Sanidine

Sanidine is the high temperature form of potassium feldspar with a general formula K. Sanidine is found most typically in felsic volcanic rocks such as obsidian, rhyolite and trachyte. Sanidine crystallizes in the monoclinic crystal system. Orthoclase is a monoclinic polymorph stable at lower temperatures. At yet lower temperatures, microcline, a triclinic polymorph of potassium feldspar, is stable.
Due to the high temperature and rapid quenching, sanidine can contain more sodium in its structure than the two polymorphs that equilibrated at lower temperatures. Sanidine and high albite constitute a solid solution series with intermediate compositions termed anorthoclase. Exsolution of an albite phase does occur; resulting cryptoperthite can best be observed in electron microprobe images.

Occurrence

In addition to its presence in the groundmass of felsic rocks, sanidine is a common phenocryst in rhyolites and, to a lesser extent, rhyodacites. Trachyte consists largely of fine-grained sanidine.
Fallout ash beds in sedimentary rock of the western United States have been classified in part by whether sanidine phenocrysts are present and, if present, whether they are sodium-enriched. W-type rhyolite ash beds contain sodium-poor sanidine; G-type rhyolite ash beds contain sodium-rich sanidine; and dacite fallout ash beds frequently lack sanidine. Because of their high potassium content, sanidine phenocrysts are also very useful for radiometric dating of rhyolite ash beds by the K–Ar dating method.

Composition

Although the ideal composition of sanidine is 64.76 wt% SiO₂, 18.32 wt% Al₂O₃, and 16.72 wt% K₂O, natural sanidine incorporates significant sodium, calcium, and iron. Calcium and sodium substitute for potassium while ferric iron substitutes for aluminum. A typical natural composition is:

Component	Weight %
SiO₂	64.03
Al₂O₃	19.92
Fe₂O₃	0.62
CaO	0.45
Na₂O	4.57
K₂O	10.05

At elevated temperature, a complete solid solution exists between sanidine and albite. Rapid cooling of the sanidine freezes the composition, though most sanidine is cryptoperthitic, showing separate layers of low-sodium sanidine and albite at a sub-micron scale that can be detected only by X-ray crystallography or electron microscope methods.
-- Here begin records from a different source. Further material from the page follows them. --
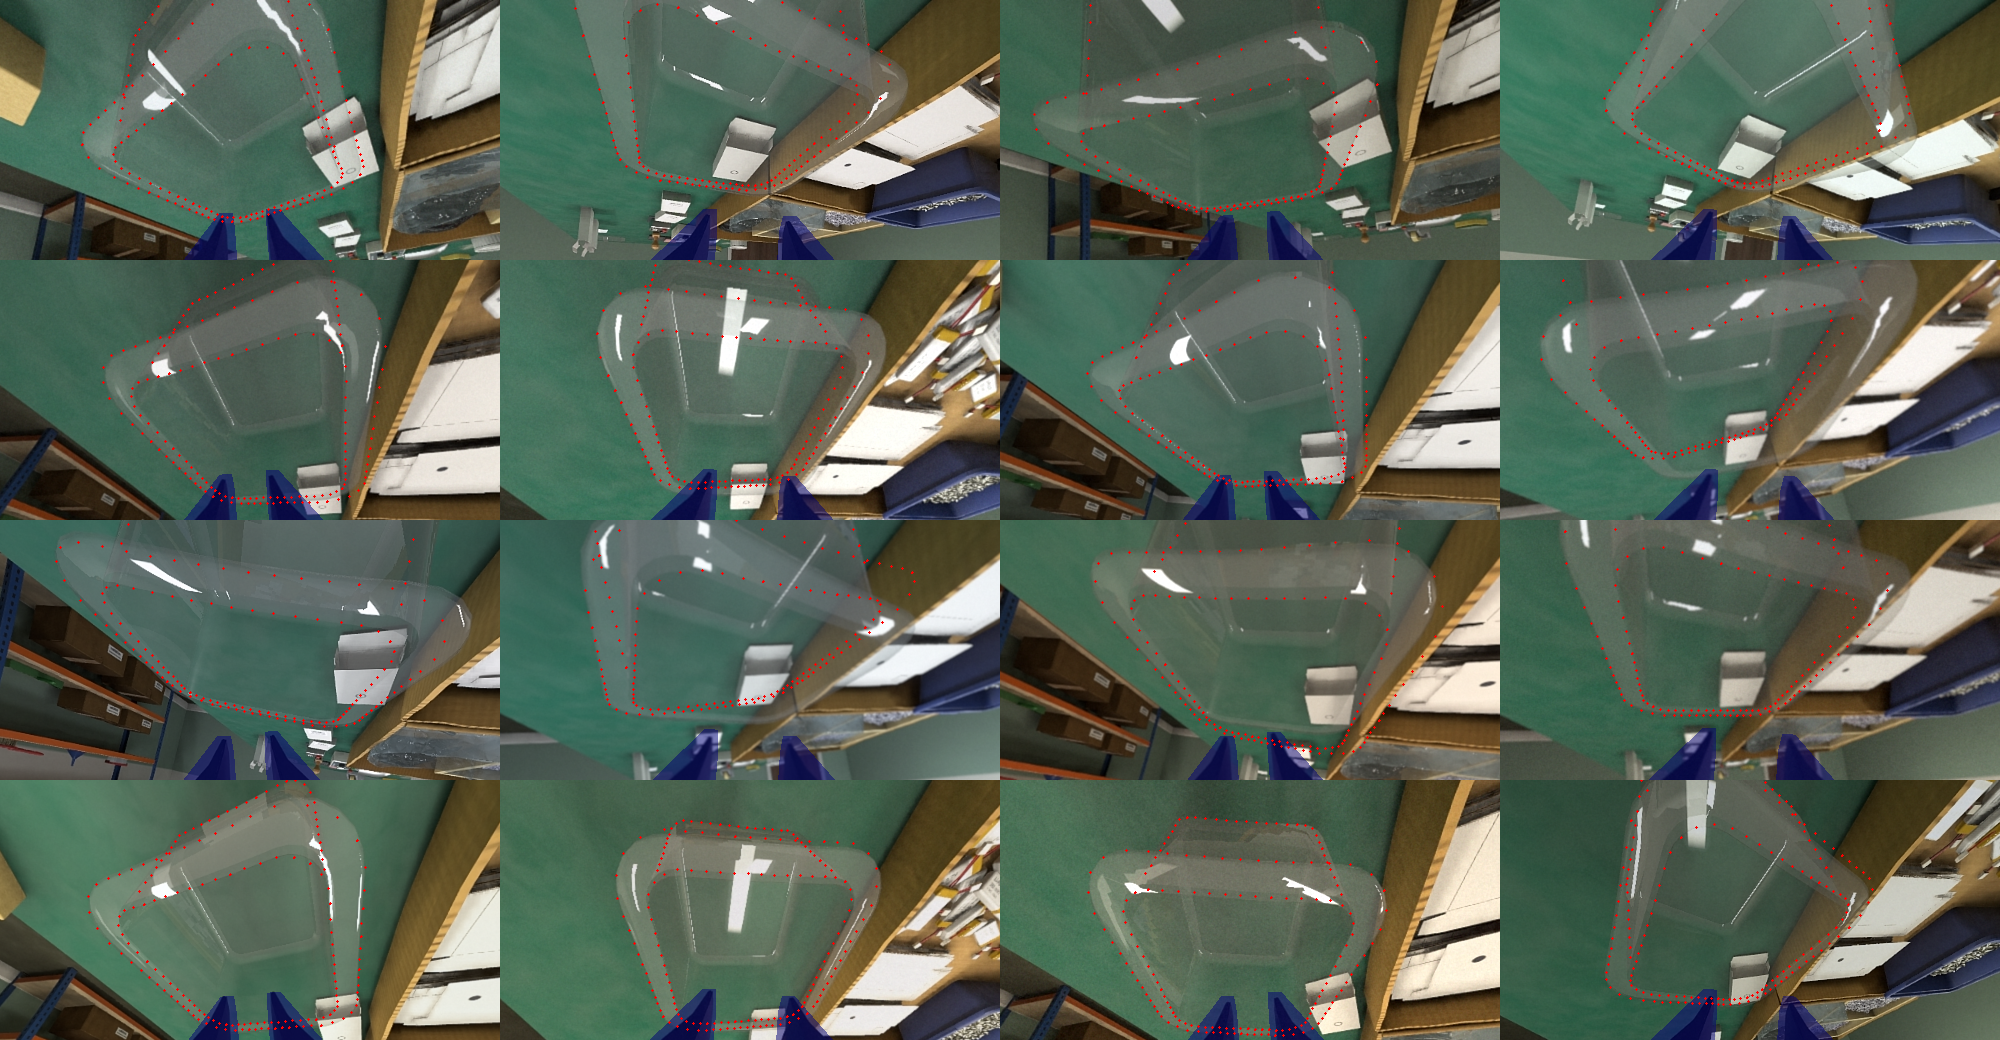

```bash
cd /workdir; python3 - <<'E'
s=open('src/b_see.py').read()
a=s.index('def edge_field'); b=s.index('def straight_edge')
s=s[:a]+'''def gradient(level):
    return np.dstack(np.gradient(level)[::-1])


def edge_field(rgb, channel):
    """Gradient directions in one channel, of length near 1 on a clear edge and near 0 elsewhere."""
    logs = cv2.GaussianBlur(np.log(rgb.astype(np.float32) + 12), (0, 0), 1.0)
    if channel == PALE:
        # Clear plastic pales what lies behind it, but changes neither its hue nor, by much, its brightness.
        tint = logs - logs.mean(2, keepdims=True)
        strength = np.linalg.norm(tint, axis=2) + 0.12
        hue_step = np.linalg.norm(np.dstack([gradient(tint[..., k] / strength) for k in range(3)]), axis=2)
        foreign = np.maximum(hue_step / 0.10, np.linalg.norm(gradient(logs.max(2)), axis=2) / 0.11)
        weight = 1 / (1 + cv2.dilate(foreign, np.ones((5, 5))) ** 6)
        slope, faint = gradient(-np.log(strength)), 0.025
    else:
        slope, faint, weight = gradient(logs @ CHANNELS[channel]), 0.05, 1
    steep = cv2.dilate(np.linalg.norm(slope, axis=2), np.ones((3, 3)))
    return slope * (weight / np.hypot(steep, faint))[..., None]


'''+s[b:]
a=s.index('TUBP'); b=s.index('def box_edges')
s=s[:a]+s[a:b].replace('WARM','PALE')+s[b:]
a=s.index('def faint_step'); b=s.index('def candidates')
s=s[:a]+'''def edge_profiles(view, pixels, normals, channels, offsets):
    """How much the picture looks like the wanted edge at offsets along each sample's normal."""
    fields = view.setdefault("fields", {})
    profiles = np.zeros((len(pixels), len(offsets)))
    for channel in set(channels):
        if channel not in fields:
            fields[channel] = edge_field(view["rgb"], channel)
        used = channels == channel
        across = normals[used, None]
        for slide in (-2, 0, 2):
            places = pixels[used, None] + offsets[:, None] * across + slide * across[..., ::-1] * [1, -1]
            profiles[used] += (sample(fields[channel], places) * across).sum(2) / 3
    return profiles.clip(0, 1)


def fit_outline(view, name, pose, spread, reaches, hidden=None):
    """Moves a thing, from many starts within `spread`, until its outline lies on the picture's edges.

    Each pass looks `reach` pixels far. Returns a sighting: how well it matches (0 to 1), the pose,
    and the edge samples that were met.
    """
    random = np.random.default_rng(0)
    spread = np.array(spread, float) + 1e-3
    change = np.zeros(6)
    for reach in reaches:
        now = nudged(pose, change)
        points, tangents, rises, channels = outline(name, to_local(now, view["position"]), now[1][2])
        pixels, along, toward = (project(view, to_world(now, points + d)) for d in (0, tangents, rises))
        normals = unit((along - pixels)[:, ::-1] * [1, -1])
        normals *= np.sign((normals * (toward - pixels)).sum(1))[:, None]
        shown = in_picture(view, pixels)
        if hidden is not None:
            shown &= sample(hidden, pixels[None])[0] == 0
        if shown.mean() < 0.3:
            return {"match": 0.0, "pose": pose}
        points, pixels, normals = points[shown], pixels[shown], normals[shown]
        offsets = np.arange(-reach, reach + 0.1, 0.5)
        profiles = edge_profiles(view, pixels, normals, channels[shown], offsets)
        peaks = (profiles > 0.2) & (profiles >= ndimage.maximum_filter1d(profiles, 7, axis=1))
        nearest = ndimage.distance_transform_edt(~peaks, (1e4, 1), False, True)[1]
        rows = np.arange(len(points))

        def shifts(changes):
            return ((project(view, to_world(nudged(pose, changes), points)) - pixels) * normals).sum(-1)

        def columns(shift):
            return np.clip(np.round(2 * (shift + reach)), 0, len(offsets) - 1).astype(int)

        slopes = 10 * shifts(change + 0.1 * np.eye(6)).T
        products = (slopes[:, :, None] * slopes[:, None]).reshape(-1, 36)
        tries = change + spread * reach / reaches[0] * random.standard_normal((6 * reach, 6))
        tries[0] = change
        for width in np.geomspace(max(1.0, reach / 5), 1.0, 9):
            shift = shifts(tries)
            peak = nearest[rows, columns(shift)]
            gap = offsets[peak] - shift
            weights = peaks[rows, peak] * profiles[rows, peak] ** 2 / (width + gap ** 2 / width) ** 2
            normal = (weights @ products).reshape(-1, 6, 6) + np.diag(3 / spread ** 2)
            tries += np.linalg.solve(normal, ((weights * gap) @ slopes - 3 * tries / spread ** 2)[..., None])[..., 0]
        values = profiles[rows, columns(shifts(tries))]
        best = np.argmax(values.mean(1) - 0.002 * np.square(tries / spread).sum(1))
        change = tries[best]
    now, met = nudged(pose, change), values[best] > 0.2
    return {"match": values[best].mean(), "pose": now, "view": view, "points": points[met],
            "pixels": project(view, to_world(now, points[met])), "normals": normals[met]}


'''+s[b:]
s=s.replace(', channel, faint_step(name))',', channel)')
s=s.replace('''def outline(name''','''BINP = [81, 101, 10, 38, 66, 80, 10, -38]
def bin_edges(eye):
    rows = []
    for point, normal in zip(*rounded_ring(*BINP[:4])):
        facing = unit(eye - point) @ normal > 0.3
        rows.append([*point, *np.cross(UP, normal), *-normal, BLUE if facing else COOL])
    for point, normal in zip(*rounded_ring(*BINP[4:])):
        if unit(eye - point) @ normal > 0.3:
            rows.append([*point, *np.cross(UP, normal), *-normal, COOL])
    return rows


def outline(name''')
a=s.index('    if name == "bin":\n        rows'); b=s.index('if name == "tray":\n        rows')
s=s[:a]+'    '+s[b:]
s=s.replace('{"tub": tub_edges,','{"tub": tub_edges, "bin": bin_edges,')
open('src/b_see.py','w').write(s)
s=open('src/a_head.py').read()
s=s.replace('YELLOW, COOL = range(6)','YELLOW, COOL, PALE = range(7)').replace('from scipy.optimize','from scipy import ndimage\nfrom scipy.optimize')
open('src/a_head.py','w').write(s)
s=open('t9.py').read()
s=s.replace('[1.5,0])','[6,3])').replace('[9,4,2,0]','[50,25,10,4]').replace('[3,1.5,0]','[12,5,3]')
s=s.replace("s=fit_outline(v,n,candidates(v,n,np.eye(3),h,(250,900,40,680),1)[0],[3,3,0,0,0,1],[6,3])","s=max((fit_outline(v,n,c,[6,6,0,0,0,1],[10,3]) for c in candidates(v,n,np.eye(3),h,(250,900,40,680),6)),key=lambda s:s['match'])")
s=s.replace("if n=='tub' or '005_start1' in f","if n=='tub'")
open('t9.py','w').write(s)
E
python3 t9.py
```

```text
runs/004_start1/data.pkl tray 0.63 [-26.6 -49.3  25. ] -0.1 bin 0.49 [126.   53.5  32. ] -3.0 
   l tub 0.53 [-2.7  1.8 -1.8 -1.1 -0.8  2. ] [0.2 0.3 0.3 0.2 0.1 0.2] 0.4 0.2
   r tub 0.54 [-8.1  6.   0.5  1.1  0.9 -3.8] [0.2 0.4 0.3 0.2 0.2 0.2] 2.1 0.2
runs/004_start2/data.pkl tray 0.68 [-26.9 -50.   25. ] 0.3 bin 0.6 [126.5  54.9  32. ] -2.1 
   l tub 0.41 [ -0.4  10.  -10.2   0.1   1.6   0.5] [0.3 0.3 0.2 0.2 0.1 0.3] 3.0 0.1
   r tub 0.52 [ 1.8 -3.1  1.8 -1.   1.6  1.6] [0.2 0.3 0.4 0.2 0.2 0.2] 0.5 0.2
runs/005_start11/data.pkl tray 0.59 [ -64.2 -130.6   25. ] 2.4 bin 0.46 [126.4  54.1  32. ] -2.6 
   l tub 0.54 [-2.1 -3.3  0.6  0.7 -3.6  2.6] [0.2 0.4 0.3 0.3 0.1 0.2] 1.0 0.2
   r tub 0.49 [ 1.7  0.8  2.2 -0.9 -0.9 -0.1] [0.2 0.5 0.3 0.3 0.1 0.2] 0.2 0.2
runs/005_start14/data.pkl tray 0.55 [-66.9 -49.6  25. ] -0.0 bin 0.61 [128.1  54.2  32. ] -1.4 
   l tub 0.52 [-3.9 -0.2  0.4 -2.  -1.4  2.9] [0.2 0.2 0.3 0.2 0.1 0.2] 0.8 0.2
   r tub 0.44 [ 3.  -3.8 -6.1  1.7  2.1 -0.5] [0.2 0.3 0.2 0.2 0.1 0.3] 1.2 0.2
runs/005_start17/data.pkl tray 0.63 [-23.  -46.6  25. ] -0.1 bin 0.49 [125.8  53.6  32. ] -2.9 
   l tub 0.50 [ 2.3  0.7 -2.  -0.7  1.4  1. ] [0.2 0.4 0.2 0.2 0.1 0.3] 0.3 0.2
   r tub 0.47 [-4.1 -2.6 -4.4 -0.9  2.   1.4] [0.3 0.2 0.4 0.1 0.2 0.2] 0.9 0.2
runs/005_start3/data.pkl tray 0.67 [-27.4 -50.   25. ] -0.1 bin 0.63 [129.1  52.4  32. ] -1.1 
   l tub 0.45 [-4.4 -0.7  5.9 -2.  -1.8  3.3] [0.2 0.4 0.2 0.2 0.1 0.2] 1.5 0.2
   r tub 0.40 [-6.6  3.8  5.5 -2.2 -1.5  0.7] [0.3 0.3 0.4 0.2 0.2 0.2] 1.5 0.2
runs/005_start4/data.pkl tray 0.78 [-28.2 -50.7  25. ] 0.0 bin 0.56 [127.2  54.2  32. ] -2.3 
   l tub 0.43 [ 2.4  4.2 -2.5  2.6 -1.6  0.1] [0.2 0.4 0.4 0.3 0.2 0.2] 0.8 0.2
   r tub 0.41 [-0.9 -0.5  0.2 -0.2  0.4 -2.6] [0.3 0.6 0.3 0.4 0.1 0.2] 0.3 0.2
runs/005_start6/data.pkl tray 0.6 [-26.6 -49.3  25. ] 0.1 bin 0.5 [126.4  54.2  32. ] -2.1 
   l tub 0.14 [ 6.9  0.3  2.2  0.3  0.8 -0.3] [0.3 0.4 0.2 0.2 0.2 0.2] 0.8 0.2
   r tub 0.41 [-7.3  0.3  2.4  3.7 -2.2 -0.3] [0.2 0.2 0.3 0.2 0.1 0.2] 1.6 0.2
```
Order-disorder transitions

The crystal structure of ideal potassium feldspar has four sets of tetrahedral sites, each capable of accepting either an aluminum or a silicon ion. These are labeled the T₁o, T₁m, T₂o, and T₂m sites. In sanidine, the aluminum and silicon are distributed randomly among all four sites, and the T₁o and T₁m are mirror images of each other, as are the T₂o and T₂m sites. This produces a crystal with monoclinic symmetry. With slow cooling, the aluminum becomes concentrated in the T₁ sites but remains randomly distributed between T₁o and T₁m sites. The resulting orthoclase crystal retains monoclinic symmetry but with different crystal axis lengths. Further cooling causes the aluminum to concentrate in the T₁o sites, breaking the monoclinic symmetry and producing triclinic microcline. Each transition requires exchange of ions between tetrahedral sites, which takes place at measurable rates only at high temperature.

Sanidine and genesis of magmas

Pure sanidine melts incongruently at 1150 °C, yielding solid leucite and liquid. A mixture of sanidine with silica in the form of tridymite melts at a eutectic temperature of 990 °C, which defines the "granite" eutectic. The temperature at which granite begins to melt is lowered by several hundred degrees by the presence of water.